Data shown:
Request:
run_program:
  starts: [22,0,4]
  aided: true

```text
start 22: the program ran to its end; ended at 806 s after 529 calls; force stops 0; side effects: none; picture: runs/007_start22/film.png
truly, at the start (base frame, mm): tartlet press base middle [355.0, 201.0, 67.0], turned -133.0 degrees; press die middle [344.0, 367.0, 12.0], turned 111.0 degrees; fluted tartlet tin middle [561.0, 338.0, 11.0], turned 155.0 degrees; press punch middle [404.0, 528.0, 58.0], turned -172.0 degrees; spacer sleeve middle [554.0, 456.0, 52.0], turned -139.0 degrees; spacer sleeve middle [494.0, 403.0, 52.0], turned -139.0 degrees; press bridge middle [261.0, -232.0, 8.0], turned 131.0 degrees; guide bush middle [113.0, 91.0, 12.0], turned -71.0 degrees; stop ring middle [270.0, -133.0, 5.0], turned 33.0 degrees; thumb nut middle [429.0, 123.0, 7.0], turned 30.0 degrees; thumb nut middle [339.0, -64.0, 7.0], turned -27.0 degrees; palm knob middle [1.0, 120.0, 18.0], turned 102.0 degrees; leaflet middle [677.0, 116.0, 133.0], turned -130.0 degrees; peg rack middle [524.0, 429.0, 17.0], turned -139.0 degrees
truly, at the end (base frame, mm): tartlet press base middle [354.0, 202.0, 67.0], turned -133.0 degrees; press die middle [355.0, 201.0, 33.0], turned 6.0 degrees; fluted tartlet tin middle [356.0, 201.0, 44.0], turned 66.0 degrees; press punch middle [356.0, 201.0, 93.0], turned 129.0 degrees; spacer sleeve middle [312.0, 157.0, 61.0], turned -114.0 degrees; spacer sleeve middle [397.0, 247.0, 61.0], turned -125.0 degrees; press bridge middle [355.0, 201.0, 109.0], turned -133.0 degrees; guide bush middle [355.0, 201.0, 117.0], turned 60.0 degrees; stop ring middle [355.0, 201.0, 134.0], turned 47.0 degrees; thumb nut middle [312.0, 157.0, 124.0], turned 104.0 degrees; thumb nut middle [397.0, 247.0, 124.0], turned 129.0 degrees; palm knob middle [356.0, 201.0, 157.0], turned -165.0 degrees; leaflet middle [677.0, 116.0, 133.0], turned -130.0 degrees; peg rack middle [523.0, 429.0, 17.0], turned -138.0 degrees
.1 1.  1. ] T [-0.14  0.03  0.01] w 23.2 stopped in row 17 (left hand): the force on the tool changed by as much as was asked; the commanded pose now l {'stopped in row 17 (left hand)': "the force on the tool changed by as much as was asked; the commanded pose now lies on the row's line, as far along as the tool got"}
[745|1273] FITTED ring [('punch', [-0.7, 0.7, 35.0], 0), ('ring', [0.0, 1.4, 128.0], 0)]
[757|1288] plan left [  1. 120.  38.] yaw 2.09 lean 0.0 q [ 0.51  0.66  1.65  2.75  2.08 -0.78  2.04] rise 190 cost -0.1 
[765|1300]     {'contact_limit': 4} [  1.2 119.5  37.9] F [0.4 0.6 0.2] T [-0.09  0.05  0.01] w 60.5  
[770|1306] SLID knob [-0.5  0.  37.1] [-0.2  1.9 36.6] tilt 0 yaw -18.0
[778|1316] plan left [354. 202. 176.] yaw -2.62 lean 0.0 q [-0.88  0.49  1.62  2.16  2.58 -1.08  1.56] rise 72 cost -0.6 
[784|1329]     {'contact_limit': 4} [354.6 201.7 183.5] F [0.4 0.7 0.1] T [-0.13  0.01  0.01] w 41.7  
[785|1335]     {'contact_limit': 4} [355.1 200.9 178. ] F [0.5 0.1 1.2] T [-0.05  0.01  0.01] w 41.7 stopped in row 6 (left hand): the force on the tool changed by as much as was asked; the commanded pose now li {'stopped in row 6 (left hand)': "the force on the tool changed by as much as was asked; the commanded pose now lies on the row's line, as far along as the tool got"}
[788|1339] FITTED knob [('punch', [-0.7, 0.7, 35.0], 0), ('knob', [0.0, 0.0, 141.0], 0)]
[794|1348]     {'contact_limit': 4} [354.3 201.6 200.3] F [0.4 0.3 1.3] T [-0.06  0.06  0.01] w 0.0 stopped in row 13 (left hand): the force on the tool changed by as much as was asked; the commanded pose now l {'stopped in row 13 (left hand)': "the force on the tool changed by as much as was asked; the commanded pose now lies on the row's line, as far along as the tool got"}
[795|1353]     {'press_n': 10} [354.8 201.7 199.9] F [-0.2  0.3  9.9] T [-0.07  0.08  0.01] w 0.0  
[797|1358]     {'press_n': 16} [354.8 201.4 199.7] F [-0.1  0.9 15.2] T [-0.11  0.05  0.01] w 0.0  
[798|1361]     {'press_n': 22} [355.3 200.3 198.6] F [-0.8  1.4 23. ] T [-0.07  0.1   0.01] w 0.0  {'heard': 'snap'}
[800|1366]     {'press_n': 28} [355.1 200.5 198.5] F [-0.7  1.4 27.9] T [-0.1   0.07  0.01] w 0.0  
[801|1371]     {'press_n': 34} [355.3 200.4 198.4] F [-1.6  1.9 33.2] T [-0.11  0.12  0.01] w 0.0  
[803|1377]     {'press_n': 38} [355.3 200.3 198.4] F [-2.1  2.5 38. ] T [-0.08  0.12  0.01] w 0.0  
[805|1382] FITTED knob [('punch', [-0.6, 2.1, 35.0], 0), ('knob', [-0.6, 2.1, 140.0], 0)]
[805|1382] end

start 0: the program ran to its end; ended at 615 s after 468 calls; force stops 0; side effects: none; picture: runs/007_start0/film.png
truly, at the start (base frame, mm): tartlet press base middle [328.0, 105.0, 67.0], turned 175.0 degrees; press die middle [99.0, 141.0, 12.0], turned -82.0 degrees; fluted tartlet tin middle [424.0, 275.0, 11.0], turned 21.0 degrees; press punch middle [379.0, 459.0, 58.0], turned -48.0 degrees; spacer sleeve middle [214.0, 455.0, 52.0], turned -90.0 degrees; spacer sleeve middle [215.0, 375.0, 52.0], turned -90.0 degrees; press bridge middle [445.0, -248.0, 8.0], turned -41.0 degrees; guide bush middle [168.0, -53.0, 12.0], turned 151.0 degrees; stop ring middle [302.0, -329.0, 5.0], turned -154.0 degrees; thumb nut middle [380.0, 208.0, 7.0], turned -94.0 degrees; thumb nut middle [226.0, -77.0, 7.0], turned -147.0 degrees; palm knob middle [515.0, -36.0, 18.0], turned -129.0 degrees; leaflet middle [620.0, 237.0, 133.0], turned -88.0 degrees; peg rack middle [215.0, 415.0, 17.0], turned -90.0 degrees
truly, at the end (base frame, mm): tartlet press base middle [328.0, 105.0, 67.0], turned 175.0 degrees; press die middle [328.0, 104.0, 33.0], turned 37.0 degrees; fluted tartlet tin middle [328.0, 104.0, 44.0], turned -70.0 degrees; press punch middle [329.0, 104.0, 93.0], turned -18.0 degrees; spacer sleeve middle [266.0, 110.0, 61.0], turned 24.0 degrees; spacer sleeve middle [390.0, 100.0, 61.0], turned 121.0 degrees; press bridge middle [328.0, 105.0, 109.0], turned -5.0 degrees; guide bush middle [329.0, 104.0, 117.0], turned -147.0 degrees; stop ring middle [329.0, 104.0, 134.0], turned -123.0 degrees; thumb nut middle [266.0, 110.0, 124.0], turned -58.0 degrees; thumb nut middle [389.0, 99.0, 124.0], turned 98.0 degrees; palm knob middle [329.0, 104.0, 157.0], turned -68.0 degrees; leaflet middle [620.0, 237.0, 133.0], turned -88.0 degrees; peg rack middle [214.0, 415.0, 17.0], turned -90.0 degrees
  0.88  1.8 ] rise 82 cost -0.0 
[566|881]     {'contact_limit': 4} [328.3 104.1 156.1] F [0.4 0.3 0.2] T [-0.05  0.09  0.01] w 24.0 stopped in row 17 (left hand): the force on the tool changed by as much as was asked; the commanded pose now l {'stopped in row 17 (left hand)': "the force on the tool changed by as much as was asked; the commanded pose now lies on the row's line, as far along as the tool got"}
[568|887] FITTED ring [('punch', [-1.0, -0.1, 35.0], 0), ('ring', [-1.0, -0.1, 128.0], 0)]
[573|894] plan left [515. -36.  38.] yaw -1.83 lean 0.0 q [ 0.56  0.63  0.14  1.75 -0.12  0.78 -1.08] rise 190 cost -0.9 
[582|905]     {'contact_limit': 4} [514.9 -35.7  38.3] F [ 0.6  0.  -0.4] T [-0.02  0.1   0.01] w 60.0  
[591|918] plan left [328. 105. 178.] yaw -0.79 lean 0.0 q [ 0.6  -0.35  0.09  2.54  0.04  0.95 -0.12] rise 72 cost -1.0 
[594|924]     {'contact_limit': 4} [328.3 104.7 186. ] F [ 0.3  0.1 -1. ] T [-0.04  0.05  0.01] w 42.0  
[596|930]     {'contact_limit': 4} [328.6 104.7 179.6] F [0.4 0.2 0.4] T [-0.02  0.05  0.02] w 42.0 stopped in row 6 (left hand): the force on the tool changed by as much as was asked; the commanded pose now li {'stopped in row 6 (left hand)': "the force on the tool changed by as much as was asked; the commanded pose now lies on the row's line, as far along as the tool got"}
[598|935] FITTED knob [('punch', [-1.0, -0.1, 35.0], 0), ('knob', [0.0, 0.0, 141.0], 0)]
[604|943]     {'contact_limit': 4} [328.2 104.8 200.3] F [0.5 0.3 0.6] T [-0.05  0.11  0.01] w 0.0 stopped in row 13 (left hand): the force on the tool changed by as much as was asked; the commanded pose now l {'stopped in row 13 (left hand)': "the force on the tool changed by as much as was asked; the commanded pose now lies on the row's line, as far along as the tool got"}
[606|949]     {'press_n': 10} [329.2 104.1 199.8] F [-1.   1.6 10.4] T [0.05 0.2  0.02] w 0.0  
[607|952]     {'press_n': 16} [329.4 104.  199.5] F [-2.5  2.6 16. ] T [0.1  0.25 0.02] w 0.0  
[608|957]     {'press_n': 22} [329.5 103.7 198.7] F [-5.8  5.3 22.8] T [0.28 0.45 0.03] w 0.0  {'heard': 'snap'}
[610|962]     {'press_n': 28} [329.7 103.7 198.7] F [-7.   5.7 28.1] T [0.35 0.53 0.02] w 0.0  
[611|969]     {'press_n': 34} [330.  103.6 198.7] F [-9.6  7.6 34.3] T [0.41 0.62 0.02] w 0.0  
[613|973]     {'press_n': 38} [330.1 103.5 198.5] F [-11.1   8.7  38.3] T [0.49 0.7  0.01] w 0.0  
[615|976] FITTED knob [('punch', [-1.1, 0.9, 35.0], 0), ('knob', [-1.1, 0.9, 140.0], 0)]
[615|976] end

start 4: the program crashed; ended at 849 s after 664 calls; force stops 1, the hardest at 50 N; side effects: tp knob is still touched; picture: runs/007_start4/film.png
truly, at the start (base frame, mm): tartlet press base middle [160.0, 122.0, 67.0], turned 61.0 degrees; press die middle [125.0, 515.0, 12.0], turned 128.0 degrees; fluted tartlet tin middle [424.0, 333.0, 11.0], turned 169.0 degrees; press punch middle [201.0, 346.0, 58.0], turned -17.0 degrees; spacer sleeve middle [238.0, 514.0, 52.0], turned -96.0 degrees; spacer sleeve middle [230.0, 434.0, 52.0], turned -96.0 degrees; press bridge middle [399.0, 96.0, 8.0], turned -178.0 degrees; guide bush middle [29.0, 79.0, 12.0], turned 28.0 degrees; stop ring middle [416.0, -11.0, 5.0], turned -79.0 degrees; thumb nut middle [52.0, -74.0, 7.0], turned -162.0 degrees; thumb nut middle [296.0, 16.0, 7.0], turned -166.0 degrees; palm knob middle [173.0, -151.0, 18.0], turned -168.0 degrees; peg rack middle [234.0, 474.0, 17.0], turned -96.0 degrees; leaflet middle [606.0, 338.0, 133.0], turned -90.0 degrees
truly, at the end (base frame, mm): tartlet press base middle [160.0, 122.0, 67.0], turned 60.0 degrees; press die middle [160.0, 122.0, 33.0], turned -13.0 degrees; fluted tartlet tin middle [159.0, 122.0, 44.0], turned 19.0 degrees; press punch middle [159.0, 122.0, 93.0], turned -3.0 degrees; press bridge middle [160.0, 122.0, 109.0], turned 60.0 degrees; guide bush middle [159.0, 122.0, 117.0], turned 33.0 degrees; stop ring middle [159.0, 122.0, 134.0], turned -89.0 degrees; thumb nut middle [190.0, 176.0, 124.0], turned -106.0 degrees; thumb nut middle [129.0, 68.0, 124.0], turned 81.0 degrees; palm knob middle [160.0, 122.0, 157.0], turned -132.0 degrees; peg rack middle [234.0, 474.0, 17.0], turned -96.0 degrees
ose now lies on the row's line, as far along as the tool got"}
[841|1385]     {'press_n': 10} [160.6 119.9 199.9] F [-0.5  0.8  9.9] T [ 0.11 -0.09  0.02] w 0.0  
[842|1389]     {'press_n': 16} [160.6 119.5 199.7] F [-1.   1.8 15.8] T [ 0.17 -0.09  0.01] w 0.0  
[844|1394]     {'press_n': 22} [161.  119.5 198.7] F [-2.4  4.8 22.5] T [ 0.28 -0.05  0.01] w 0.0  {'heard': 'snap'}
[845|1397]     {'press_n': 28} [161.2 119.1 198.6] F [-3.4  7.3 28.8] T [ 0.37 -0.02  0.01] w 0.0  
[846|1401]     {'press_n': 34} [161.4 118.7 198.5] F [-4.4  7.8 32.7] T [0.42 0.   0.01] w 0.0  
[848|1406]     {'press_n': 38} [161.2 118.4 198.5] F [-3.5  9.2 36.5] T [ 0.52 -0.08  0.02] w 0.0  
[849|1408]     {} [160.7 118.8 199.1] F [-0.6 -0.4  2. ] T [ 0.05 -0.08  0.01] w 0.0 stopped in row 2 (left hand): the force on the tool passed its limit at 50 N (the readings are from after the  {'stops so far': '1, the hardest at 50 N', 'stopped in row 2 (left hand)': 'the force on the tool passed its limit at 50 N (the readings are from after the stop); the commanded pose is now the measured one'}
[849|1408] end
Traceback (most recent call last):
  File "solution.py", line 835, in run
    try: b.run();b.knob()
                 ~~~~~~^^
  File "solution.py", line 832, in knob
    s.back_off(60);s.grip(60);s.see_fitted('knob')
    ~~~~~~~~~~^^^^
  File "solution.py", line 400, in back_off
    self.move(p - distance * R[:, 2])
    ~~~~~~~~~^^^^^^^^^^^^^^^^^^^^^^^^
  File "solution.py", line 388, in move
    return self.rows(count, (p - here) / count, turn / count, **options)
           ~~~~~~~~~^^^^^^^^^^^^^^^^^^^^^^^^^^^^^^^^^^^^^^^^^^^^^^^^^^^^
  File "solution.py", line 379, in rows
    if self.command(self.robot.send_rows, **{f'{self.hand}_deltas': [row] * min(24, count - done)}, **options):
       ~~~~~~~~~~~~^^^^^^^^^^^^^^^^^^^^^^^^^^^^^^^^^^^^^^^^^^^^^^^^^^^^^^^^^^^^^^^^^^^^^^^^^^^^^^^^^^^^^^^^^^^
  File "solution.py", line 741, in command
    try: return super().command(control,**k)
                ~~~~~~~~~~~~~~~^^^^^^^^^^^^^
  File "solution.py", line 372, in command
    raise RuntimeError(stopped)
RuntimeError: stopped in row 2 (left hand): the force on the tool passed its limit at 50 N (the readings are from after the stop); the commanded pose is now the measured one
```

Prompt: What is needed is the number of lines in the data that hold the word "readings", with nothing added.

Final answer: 2